第九話
――鬼頭。
それは代々吸血鬼狩りを生業としてきた一族である。始まりは戦国時代から、力を持っていた吸血鬼の勢力を討滅することによりこの国で権力を握ったらしい。現在では吸血鬼などという存在は、多くの人々の記憶から消し去られている。吸血鬼狩りの生業はそのままに、いまや裏の稼業へとなりつつある。
歴史なんていうものは、大抵の場合つまらないものだ。かつての人間界での権力は失われ、人里離れた辺境の地に隠れ住んでいる。しかし鬼殺しの力は現代まで受け継がれている。私の実の兄、鬼頭景道は鬼頭の正当血統、ゆくゆくは当主へと成るだろう人間である。既に他の大人達と変わりない働きをしていると聞く。
そんな兄は私にいつも言っていた。
「お前は無知で。弱く馬鹿だ。そんなお前は何を望むことも、思うこともなくただそうしていろ」
その言葉が、兄の私に対する全てだった。私にとって兄は、憎むべき対象でしかなかった。しかし兄は鬼頭として、父にとって相応しい人間となっていった。落ちこぼれの私など、誰も必要としない。規律を守り努力を惜しまず家のために一心に尽くす兄は、父のお気に入りだった。
そんな兄が今ここにいたら、私になんて言うだろうか。きっとまた怒られるに違いない。
私が毎日のように受けていた”教育”は、奴らについてのことである。その歴史、吸血鬼の悍ましさ、禍々しさ、恐ろしさを嫌というほど言われてきた。吸血鬼は屠るべき悪。情け容赦無く断罪すべき害悪。そこに情けをかけることなどあってはならない。
奴らは亡者である。自らがそこへと堕ちるだけならまだしも、他の者までそこへと引きずりこもうとする。卑しく現世への未練のために害悪を撒き散らす畜生。決してそれを許してはならない。この世に吸血鬼が存在する限り、永遠に世の平静は訪れない。
その昔人間は、吸血鬼の圧倒的な力の前になすすべなく駆逐されていった。誰もが生まれてきたこの世界を憎み、恨み、呪った。そんなときに現れた。吸血鬼に対抗しうる力を持った人間。彼は引き連れた僅かな従者とともに摩訶不思議な力を使い、瞬く間に奴らを屠っていった。それが鬼頭の始まりである。
私の体にはその血が流れている。鬼殺しの鬼頭の血が。
そんなものは何も望んでいないのに。
私が望んでいるのは大げさなことでは何もない。ただ普通で些細なことなのだ。どこにでもいる普通の少女として生き、この世界を見晴らしの良い場所から見渡すこと。
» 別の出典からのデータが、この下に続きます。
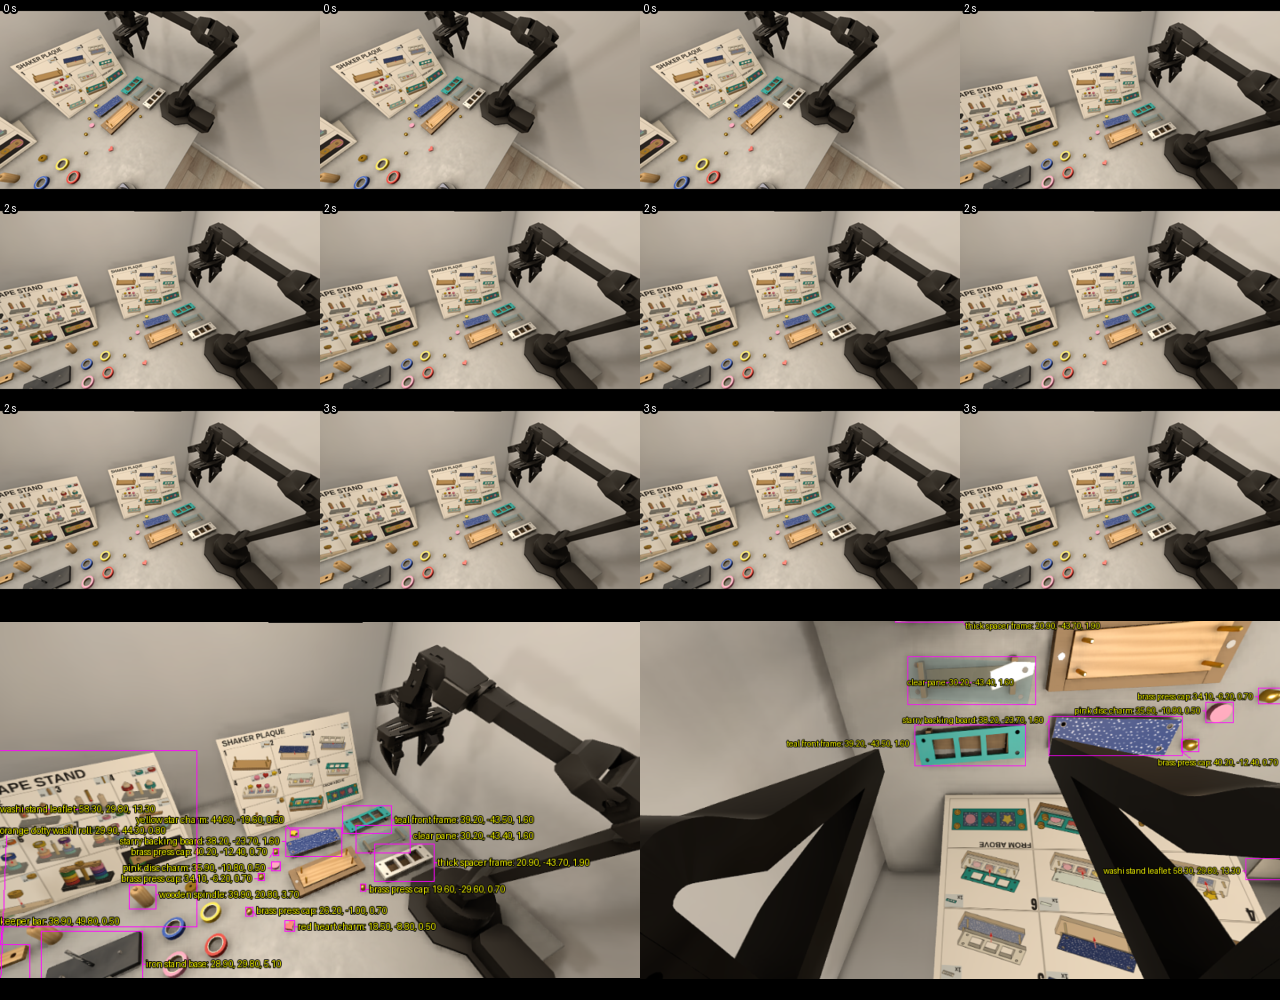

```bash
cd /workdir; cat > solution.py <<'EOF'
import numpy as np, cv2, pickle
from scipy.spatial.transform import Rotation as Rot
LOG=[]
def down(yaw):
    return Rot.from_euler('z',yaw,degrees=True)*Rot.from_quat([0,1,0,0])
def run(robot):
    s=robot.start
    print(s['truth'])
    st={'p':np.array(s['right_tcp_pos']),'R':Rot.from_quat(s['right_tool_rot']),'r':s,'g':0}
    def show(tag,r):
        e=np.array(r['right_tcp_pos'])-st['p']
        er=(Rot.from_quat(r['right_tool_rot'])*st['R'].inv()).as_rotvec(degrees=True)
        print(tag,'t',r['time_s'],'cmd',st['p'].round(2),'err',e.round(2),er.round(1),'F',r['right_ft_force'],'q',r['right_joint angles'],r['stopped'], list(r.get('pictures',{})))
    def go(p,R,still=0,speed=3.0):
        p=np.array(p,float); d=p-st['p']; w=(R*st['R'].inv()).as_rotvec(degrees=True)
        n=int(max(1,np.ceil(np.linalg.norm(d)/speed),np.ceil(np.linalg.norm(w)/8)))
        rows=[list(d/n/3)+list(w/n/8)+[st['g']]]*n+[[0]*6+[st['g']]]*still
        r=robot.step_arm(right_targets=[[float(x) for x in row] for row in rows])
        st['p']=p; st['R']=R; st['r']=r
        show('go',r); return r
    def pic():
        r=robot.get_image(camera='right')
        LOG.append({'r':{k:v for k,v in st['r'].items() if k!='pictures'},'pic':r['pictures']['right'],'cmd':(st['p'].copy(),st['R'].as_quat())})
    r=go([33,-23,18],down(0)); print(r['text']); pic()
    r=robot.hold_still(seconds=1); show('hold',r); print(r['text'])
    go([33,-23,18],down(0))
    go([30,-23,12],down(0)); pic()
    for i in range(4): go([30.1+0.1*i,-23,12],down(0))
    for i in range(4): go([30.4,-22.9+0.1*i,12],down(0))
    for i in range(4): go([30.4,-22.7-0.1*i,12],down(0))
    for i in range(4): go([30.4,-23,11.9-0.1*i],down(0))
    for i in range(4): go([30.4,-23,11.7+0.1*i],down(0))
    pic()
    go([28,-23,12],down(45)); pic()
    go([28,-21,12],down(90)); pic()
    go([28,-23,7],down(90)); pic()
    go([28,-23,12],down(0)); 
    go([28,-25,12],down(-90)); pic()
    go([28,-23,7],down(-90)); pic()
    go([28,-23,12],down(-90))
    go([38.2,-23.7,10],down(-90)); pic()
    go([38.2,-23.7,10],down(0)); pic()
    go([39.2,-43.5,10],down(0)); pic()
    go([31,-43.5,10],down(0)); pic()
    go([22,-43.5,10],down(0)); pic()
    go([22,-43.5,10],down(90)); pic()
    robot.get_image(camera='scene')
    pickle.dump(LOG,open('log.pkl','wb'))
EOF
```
ただそれだけだった。
ただそれだけ、だったのに。
これは後にあのようなことになってしまう前に、私が”私”であるうちに残した遺言のようなものだ。いや、この時はすでに私は”私”でなくなり始めているときかもしれない。私にもわからない。そうなるということが、よくわからない。
しかし今は、どことなく気が晴れたような思いだった。鬱屈した心の底から、透明感のある風が吹き抜けていくかの様である。なぜ私はあんなことで苦しみ、傷つき、思い悩んでいたのだろう。日常という現実という世界が乖離していき、そこに新たな記憶や感覚や感情が折り重なりもう一つの私を構築していく。
これが彼らの世界なのだろう。気のせいか、差し込む光がいつもより眩しい。肌がじりじりと痛む。全身を巡る血が熱い。熱いあついあついあついあつい。
きっとこれから始まるのは終わりの物語だ。私という存在が、音を立てて崩れていくだけの物語。そこには終わりだけがあり、ただひたすらに終わっていく。闇へと堕ちていく、暗闇へと混ざりゆく。
全てが終わったとき、私がどうなっているのかは分からない。しかしそれでも私はこの道を行くだろう。彼の辿った道を行くだろう。修羅の道を。光の差さない道を。
そこにどんな結末が待ち受けていたとしても。それに私は逢いに行くだろう。
もう誰ともしれないこの血みどろの体と心のままで。